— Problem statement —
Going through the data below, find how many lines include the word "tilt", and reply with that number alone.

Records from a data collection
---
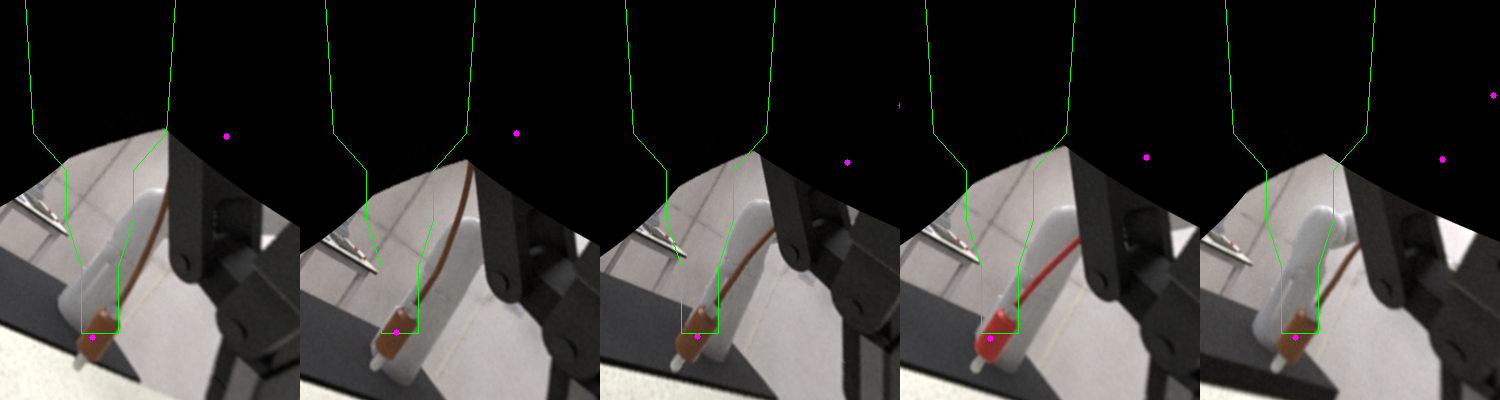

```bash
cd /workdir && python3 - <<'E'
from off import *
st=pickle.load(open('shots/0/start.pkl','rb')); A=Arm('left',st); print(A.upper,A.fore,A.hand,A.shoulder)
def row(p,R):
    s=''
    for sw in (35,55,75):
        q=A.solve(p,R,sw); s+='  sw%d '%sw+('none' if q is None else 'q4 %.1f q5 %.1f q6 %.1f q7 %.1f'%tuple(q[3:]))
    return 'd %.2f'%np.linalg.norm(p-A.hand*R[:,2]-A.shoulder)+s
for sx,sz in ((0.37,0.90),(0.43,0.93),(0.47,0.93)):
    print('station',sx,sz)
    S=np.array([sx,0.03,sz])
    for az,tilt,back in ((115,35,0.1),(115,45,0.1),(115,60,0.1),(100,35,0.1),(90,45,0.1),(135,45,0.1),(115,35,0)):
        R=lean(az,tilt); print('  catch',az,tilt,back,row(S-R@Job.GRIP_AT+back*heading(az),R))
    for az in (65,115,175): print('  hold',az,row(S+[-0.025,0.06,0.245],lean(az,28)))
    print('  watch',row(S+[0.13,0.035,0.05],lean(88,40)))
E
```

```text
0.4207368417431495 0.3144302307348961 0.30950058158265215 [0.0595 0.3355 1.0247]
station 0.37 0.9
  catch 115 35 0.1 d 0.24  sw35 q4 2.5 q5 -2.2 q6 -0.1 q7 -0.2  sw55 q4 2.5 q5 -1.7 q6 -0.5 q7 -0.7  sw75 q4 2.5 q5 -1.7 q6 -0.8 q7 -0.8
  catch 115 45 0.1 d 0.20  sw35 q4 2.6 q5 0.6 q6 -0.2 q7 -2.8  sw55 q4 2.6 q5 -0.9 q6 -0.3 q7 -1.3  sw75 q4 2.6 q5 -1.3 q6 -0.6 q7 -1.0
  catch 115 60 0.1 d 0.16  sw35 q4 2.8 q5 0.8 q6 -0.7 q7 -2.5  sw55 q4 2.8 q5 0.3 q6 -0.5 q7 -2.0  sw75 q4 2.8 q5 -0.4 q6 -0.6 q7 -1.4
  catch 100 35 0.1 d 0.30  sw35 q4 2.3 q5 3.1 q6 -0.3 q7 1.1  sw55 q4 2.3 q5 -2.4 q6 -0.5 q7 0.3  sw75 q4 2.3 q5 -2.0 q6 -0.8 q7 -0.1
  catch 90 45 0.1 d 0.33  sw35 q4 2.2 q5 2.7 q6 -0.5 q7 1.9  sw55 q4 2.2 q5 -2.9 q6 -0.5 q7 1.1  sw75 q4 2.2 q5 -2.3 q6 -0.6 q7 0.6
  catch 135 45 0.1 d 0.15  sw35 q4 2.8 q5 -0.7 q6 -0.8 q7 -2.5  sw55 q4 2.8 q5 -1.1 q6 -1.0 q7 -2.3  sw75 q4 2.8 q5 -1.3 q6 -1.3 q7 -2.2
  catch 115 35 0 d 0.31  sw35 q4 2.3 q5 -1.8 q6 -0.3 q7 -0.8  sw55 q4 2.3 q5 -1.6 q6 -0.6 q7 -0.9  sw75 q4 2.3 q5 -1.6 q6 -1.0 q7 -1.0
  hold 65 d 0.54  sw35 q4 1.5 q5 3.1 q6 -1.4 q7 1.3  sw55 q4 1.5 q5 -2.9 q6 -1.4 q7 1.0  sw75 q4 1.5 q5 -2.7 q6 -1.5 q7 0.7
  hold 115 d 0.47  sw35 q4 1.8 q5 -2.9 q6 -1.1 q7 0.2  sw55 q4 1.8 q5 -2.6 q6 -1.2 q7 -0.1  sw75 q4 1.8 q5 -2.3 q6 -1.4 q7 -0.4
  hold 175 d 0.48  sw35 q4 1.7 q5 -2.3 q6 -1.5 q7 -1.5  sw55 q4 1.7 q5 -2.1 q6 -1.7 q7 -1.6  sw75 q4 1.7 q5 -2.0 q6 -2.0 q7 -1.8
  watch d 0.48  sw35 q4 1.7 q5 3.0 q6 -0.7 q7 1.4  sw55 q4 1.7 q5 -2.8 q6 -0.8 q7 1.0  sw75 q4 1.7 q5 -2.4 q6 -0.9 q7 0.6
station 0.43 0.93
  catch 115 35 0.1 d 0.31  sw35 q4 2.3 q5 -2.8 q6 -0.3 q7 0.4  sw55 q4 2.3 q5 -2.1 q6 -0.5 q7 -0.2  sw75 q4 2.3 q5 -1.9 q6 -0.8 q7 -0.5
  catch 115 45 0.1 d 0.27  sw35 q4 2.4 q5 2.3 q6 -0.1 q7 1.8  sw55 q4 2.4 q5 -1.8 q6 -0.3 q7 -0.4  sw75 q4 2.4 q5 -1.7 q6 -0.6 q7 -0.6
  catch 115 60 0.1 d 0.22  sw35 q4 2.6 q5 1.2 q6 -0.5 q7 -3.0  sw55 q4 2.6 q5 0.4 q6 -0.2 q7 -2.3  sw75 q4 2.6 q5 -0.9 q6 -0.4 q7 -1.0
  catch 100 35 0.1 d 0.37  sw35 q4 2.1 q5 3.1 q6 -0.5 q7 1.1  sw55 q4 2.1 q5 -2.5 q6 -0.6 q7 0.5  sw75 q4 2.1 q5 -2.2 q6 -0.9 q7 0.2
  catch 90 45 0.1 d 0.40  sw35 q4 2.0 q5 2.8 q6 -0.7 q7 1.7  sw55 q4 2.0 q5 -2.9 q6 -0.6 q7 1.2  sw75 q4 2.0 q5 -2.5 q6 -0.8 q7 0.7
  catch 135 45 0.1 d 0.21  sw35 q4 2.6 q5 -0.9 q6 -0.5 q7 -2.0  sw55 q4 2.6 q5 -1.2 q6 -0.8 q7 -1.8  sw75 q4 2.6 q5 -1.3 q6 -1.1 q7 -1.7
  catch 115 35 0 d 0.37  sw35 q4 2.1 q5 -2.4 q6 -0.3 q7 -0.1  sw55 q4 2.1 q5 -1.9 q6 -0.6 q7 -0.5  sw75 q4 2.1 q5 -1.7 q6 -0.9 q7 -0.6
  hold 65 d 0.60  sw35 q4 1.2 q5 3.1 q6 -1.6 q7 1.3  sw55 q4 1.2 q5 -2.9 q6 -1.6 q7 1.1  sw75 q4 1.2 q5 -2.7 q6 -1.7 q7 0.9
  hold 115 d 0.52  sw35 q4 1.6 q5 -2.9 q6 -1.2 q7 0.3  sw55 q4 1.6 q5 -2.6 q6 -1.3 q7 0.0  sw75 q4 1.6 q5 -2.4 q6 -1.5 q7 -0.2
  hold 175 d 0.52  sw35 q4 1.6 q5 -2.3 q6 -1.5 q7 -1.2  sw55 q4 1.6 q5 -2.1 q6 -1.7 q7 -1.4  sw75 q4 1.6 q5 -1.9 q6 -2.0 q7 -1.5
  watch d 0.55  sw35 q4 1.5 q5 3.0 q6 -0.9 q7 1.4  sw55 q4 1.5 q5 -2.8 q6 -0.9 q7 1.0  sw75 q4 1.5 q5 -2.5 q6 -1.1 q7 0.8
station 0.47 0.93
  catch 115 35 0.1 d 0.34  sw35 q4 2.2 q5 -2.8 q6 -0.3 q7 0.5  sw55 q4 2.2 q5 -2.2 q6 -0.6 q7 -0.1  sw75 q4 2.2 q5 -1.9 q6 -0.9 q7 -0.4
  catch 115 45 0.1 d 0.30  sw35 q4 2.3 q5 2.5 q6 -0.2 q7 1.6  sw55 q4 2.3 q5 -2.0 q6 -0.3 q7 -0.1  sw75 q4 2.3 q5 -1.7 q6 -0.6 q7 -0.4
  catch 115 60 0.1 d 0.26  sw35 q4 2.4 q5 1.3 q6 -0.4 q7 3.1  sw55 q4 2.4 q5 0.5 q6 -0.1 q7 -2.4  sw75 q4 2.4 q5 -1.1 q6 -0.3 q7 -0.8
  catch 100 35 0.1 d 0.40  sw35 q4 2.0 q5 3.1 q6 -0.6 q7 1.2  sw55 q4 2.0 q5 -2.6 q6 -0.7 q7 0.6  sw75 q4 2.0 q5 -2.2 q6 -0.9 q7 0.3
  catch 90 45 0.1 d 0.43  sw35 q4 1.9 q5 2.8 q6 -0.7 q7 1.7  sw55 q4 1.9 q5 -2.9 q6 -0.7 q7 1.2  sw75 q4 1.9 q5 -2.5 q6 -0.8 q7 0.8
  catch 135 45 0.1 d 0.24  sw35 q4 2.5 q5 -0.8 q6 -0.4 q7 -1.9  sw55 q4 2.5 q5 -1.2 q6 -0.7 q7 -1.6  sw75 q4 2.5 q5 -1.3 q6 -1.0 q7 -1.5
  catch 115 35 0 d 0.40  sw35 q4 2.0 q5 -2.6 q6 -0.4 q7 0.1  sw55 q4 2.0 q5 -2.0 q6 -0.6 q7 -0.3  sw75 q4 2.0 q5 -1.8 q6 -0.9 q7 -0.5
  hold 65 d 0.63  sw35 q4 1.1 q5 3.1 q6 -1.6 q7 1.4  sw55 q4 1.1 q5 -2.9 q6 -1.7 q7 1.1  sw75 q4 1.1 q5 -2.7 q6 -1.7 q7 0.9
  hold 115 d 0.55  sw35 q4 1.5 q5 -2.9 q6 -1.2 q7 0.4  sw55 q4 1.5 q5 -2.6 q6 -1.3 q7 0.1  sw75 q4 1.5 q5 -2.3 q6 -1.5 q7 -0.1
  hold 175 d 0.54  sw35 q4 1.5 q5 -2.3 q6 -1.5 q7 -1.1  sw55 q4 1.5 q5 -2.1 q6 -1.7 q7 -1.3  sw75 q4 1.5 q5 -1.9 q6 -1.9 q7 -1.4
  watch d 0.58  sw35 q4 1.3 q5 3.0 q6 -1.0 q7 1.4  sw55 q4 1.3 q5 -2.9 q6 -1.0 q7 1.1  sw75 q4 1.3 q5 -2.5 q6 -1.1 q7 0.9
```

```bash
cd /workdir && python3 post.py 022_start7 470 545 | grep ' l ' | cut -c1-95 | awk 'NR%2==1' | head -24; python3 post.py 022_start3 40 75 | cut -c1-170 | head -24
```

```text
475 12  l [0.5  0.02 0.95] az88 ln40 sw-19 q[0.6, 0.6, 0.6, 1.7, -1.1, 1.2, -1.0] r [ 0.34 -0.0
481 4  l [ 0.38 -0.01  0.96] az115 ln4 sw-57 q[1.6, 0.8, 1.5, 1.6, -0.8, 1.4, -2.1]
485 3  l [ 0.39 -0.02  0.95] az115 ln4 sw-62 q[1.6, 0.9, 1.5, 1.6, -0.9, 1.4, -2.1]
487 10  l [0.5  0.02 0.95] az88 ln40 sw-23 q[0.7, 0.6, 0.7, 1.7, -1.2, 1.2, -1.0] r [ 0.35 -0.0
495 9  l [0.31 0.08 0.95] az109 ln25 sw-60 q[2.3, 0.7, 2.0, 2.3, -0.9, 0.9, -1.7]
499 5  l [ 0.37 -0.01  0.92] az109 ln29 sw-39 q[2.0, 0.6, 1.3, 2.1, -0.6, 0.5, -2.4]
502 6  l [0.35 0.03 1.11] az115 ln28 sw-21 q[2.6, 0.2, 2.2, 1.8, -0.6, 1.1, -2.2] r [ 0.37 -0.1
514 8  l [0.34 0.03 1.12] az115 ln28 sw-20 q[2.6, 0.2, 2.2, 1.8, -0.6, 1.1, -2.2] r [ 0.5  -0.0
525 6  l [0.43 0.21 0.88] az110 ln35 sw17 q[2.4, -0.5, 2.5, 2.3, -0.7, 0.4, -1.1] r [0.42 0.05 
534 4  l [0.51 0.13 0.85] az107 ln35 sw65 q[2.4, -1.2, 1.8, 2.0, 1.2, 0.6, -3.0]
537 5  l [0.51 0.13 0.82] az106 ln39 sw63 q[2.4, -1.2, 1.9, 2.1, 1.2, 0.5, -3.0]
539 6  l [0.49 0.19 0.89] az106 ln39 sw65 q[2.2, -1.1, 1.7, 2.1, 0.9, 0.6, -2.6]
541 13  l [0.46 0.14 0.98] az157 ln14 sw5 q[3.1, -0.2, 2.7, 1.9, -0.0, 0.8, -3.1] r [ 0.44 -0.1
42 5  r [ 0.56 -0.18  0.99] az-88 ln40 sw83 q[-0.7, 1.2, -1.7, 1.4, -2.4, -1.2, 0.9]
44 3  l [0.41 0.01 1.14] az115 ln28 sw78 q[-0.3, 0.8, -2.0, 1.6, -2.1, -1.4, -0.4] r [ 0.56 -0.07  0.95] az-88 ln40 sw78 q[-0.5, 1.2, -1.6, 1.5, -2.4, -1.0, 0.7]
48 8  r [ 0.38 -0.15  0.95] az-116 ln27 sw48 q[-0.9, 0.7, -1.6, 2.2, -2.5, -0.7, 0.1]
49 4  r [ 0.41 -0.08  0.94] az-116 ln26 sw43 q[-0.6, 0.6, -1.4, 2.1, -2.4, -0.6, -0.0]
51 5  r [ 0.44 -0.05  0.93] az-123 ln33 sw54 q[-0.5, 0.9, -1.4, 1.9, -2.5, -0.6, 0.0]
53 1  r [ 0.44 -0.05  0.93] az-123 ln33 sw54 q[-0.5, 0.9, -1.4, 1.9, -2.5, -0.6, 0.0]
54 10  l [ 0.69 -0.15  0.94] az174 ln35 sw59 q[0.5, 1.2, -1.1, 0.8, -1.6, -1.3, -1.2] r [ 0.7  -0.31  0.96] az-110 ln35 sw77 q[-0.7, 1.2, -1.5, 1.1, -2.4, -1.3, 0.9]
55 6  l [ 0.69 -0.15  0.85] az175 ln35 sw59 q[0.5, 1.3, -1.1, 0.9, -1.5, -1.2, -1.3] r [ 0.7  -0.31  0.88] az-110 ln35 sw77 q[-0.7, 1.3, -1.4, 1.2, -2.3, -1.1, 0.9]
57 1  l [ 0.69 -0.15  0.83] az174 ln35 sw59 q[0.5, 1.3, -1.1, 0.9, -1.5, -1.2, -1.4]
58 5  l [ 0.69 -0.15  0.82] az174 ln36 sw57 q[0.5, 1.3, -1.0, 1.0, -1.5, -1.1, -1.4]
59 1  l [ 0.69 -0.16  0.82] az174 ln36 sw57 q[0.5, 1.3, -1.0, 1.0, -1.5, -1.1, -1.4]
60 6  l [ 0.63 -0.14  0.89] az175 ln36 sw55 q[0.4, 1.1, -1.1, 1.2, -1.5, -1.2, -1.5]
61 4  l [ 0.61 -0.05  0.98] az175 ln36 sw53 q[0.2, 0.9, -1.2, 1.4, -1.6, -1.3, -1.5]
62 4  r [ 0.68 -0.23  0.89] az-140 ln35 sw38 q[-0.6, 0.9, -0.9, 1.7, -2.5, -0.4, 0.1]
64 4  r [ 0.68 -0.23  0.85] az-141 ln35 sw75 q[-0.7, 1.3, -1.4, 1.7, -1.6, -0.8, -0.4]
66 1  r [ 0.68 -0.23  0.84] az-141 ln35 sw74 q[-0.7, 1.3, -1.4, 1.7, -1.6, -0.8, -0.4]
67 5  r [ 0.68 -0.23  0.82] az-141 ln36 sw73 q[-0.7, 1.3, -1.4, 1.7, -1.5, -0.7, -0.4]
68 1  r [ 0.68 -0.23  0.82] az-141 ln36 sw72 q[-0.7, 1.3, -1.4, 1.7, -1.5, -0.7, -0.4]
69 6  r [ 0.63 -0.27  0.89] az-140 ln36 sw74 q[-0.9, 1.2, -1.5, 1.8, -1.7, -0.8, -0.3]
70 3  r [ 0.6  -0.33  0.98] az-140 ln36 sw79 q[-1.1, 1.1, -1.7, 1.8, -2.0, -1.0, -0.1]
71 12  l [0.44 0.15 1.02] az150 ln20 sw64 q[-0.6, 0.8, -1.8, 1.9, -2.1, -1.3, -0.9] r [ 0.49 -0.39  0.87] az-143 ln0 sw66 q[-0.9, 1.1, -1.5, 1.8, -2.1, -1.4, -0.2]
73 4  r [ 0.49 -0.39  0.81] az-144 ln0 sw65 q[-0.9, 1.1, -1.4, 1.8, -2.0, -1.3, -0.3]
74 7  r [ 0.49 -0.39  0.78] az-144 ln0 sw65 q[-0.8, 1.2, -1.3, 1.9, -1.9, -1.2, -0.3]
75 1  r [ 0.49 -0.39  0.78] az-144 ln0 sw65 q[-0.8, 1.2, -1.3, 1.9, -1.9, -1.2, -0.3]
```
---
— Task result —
2